Those were all challenges from some of my past relationships. I have come a
long way from the first one, but with every relationship I have been in since I
have become more insecure and felt more inadequate. WHICH IS OKAY. WE ARE ALL
ENTITLED TO FEEL INADEQUATE AND INSECURE. But it was irrational. I believed all
the other people around me that I was in "amazing relationships" and
that I was " so lucky to have found someone so ---- as him". But,
after all the fog wore off and I could see past the rose-colored glasses I was
wearing that's when all the destruction happened. There were compromises made
and decisions made that honestly should never had been made. The amazing thing
about the past though is that we all can learn from it. We can all see who we
were, who we were with, who we lost, and who we loved and changed our character
for the next time.
I will share a lesson I earned from
the latest absolute failure of a relationship. SPACE LIKE LOVE IS SPELLED TIME.
When youre a college student in a relationship you often start thinking
about what youre using your time for. Am I studying, am I in class, am I eating
or sleeping, or am I giving the adequate amount of time to the one I love. With
that though, also comes with "Is the only time I'm spending away from my
S/O in class or in bed?" We all need a little bit of time to just relax by
ourselves. Remember that being passionate about the things you love when youre
in a relationship, is OKAY. You are still a single person. Youre not conjoined
at the hip. You love each other. Your partner understands that. Just remember
the end goal, to be together for longer than youre not together. Sometimes that
means understanding that space doesn't mean that there is a lack of love, but a
need for personal time to continue to feel love and compassion for each other.
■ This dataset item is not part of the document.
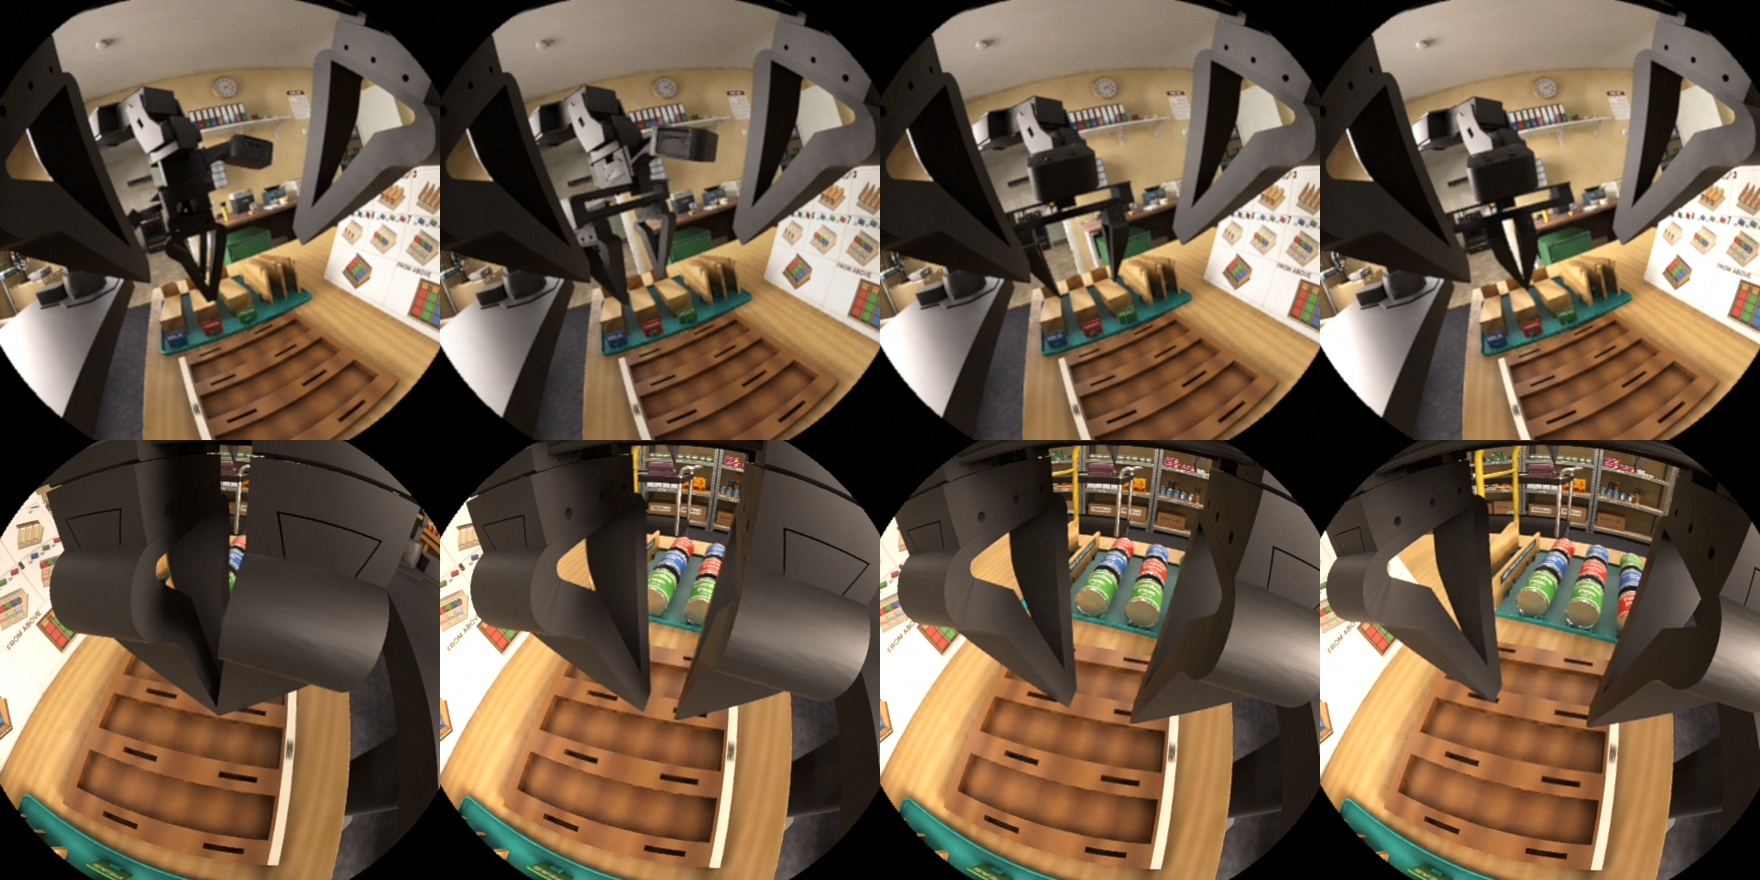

This lesson for me was really hard
to learn because I always felt like I was being pushed away by those I loved.
And realistically I was, but it wasn't for a lack of feeling, but for the
feeling of independence. Learn from my mistakes and know that alone time can be
precious and critical for a healthy relationship. Continue to be passionate
people. Continue to love things you once loved. Continue to be yourself. And
continue to love others, be compassionate, and co-passionate.
Till next time
- Malissa
(Nys to be a Saint)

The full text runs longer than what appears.